Gastroserica stictica

Scientific classification
- Kingdom: Animalia
- Phylum: Arthropoda
- Class: Insecta
- Order: Coleoptera
- Suborder: Polyphaga
- Infraorder: Scarabaeiformia
- Family: Scarabaeidae
- Genus: Gastroserica
- Species: G. stictica
- Binomial name: Gastroserica stictica Ahrens & Pacholátko, 2003

= Gastroserica stictica =

- Genus: Gastroserica
- Species: stictica
- Authority: Ahrens & Pacholátko, 2003

Species of beetle

Gastroserica stictica is a species of beetle of the family Scarabaeidae.

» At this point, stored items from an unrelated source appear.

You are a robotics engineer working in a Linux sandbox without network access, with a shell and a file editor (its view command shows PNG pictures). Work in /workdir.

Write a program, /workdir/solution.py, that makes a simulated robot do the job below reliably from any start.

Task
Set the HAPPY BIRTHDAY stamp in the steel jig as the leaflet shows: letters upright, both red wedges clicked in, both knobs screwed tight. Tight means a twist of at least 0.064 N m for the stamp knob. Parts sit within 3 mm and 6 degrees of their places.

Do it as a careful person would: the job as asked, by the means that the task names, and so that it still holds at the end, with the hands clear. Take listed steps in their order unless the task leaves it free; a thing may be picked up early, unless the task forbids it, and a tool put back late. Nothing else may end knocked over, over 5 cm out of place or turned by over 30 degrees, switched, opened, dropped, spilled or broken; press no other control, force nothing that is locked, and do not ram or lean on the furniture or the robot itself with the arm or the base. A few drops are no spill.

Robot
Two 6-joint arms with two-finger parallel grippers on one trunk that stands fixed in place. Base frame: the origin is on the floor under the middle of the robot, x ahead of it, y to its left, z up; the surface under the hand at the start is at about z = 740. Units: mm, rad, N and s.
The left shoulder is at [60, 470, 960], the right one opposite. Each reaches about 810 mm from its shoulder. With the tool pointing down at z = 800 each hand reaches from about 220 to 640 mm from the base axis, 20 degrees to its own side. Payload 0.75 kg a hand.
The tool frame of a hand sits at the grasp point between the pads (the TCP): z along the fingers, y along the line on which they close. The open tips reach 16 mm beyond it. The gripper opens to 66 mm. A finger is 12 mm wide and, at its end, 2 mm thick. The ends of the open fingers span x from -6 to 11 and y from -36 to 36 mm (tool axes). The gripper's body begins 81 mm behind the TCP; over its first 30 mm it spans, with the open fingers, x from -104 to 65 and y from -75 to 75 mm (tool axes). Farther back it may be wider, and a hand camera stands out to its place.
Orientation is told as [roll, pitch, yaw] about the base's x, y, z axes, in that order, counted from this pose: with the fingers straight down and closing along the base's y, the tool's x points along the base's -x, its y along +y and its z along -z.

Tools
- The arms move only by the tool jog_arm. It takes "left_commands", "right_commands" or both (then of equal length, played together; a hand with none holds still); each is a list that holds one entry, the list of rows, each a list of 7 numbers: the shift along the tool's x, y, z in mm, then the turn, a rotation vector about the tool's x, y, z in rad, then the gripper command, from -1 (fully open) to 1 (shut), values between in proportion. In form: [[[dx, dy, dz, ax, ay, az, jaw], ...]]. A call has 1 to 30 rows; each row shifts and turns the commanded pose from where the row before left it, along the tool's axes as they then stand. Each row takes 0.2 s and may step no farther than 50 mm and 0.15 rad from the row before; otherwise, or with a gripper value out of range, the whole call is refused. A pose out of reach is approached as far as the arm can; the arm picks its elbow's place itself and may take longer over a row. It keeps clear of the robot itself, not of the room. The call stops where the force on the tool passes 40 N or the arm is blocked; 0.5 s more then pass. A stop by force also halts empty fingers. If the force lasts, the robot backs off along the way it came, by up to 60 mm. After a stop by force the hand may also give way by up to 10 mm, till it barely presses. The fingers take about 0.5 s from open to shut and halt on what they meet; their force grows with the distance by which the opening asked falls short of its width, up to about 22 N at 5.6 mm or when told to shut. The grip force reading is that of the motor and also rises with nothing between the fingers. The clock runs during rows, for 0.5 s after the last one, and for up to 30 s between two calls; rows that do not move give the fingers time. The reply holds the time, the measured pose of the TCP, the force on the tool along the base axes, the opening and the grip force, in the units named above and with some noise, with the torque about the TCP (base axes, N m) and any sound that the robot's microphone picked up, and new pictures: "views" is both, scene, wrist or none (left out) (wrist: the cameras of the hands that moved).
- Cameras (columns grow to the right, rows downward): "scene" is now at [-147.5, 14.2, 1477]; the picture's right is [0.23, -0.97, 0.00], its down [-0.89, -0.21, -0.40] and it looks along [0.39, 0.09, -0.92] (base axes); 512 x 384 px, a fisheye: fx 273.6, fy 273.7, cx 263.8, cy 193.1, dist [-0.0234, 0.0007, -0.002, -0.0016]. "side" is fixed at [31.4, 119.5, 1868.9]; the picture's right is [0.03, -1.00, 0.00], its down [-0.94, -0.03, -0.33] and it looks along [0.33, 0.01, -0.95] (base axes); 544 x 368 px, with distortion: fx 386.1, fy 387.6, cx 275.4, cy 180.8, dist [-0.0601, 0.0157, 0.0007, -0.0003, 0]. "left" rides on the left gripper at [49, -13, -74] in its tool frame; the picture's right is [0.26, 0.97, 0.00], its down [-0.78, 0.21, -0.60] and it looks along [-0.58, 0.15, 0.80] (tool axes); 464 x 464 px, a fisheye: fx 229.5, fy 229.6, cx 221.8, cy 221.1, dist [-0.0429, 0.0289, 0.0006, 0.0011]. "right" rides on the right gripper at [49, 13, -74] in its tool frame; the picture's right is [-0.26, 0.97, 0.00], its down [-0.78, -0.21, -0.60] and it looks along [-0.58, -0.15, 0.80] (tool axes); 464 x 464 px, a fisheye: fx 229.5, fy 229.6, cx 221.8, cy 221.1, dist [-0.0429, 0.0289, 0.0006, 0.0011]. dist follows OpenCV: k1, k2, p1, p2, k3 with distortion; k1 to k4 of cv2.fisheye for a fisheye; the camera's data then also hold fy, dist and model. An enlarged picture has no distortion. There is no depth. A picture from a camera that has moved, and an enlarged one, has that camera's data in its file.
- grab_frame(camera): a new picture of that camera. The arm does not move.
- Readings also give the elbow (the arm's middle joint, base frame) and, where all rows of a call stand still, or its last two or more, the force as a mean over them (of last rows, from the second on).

It is found in Laos.

==Description==
Adults reach a length of about 7.1 mm. They have an oval body. The ventral surface, labroclypeus, legs, intervals three to five of the elytra, lateral margins, and a median stripe on the pronotum are all yellowish-brown, while the antennal club, frons, elytral margins, lateral and sutural intervals, spots on the intervals, and the pronotal disc are dark brown. The dark portions have a metallic-green shine. The dorsal surface is dull, with moderately dense erect setae mixed with dense and short setae.

==Etymology==
The species name is derived from Latin sticticus (meaning punctate).